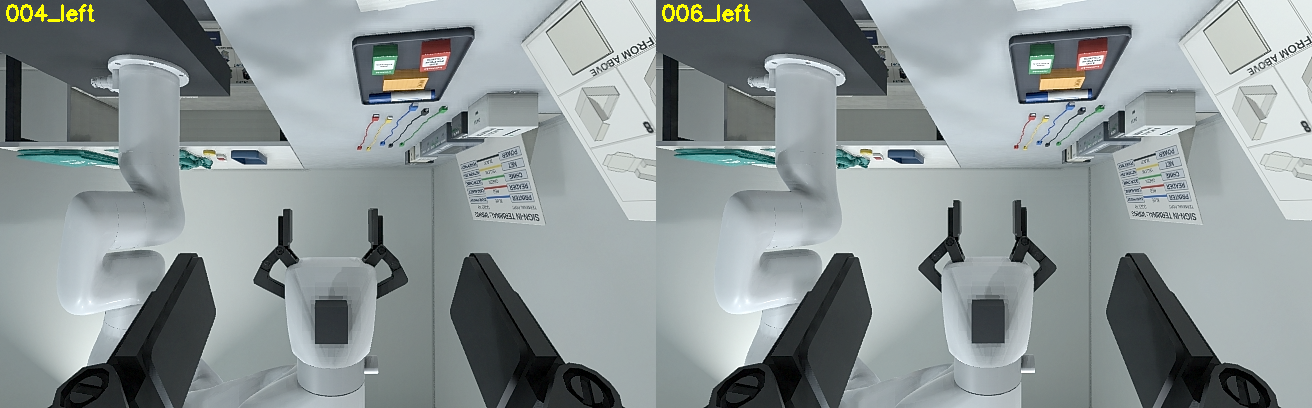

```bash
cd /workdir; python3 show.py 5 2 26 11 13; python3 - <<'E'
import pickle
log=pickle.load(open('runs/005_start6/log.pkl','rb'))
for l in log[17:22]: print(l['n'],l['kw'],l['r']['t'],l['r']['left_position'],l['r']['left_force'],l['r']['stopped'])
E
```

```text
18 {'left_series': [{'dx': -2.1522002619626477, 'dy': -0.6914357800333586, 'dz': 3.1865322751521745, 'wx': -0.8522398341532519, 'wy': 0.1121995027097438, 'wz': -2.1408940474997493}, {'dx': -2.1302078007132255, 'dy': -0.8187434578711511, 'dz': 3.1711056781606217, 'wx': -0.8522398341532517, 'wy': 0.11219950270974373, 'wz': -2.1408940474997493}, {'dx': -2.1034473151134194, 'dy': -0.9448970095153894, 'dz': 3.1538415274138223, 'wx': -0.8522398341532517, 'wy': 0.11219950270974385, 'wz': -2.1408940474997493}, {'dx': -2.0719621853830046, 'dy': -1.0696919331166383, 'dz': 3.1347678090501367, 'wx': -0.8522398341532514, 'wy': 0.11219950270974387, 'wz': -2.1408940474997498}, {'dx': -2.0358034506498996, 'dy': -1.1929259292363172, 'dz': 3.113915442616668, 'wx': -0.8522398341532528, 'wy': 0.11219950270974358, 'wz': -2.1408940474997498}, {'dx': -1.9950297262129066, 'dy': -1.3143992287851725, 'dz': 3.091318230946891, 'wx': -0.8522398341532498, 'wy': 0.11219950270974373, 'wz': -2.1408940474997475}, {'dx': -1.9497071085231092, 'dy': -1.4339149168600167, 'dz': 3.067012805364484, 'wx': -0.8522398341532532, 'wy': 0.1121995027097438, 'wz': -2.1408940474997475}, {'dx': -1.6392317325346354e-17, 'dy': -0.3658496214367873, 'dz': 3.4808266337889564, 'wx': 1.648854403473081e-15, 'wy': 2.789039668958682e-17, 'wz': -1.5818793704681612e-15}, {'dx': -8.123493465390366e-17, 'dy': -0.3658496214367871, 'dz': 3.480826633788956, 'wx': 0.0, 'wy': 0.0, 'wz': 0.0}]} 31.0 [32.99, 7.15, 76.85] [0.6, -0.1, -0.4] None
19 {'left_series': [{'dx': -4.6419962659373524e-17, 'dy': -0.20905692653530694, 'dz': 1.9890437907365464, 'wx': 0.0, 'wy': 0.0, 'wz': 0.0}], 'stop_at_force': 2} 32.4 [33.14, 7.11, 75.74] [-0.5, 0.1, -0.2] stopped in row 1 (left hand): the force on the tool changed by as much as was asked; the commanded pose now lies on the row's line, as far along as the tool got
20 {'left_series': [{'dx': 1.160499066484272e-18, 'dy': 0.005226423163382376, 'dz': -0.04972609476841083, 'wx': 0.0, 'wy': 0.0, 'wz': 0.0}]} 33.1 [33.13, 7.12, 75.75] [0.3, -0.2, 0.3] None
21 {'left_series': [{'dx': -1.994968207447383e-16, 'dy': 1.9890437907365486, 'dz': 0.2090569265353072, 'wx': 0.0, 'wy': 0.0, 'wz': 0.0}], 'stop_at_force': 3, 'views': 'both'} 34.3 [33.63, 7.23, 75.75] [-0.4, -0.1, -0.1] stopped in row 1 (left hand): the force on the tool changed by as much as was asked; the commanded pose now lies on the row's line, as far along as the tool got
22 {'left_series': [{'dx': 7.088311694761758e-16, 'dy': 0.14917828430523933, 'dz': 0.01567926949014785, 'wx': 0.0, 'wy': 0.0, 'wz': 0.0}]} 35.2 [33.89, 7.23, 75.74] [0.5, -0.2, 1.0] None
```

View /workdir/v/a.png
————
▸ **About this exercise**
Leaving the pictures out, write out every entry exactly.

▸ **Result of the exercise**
```bash
cd /workdir; python3 show.py 5 2 26 11 13; python3 - <<'E'
import pickle
log=pickle.load(open('runs/005_start6/log.pkl','rb'))
for l in log[17:22]: print(l['n'],l['kw'],l['r']['t'],l['r']['left_position'],l['r']['left_force'],l['r']['stopped'])
E
```

```text
18 {'left_series': [{'dx': -2.1522002619626477, 'dy': -0.6914357800333586, 'dz': 3.1865322751521745, 'wx': -0.8522398341532519, 'wy': 0.1121995027097438, 'wz': -2.1408940474997493}, {'dx': -2.1302078007132255, 'dy': -0.8187434578711511, 'dz': 3.1711056781606217, 'wx': -0.8522398341532517, 'wy': 0.11219950270974373, 'wz': -2.1408940474997493}, {'dx': -2.1034473151134194, 'dy': -0.9448970095153894, 'dz': 3.1538415274138223, 'wx': -0.8522398341532517, 'wy': 0.11219950270974385, 'wz': -2.1408940474997493}, {'dx': -2.0719621853830046, 'dy': -1.0696919331166383, 'dz': 3.1347678090501367, 'wx': -0.8522398341532514, 'wy': 0.11219950270974387, 'wz': -2.1408940474997498}, {'dx': -2.0358034506498996, 'dy': -1.1929259292363172, 'dz': 3.113915442616668, 'wx': -0.8522398341532528, 'wy': 0.11219950270974358, 'wz': -2.1408940474997498}, {'dx': -1.9950297262129066, 'dy': -1.3143992287851725, 'dz': 3.091318230946891, 'wx': -0.8522398341532498, 'wy': 0.11219950270974373, 'wz': -2.1408940474997475}, {'dx': -1.9497071085231092, 'dy': -1.4339149168600167, 'dz': 3.067012805364484, 'wx': -0.8522398341532532, 'wy': 0.1121995027097438, 'wz': -2.1408940474997475}, {'dx': -1.6392317325346354e-17, 'dy': -0.3658496214367873, 'dz': 3.4808266337889564, 'wx': 1.648854403473081e-15, 'wy': 2.789039668958682e-17, 'wz': -1.5818793704681612e-15}, {'dx': -8.123493465390366e-17, 'dy': -0.3658496214367871, 'dz': 3.480826633788956, 'wx': 0.0, 'wy': 0.0, 'wz': 0.0}]} 31.0 [32.99, 7.15, 76.85] [0.6, -0.1, -0.4] None
19 {'left_series': [{'dx': -4.6419962659373524e-17, 'dy': -0.20905692653530694, 'dz': 1.9890437907365464, 'wx': 0.0, 'wy': 0.0, 'wz': 0.0}], 'stop_at_force': 2} 32.4 [33.14, 7.11, 75.74] [-0.5, 0.1, -0.2] stopped in row 1 (left hand): the force on the tool changed by as much as was asked; the commanded pose now lies on the row's line, as far along as the tool got
20 {'left_series': [{'dx': 1.160499066484272e-18, 'dy': 0.005226423163382376, 'dz': -0.04972609476841083, 'wx': 0.0, 'wy': 0.0, 'wz': 0.0}]} 33.1 [33.13, 7.12, 75.75] [0.3, -0.2, 0.3] None
21 {'left_series': [{'dx': -1.994968207447383e-16, 'dy': 1.9890437907365486, 'dz': 0.2090569265353072, 'wx': 0.0, 'wy': 0.0, 'wz': 0.0}], 'stop_at_force': 3, 'views': 'both'} 34.3 [33.63, 7.23, 75.75] [-0.4, -0.1, -0.1] stopped in row 1 (left hand): the force on the tool changed by as much as was asked; the commanded pose now lies on the row's line, as far along as the tool got
22 {'left_series': [{'dx': 7.088311694761758e-16, 'dy': 0.14917828430523933, 'dz': 0.01567926949014785, 'wx': 0.0, 'wy': 0.0, 'wz': 0.0}]} 35.2 [33.89, 7.23, 75.74] [0.5, -0.2, 1.0] None
```

View /workdir/v/a.png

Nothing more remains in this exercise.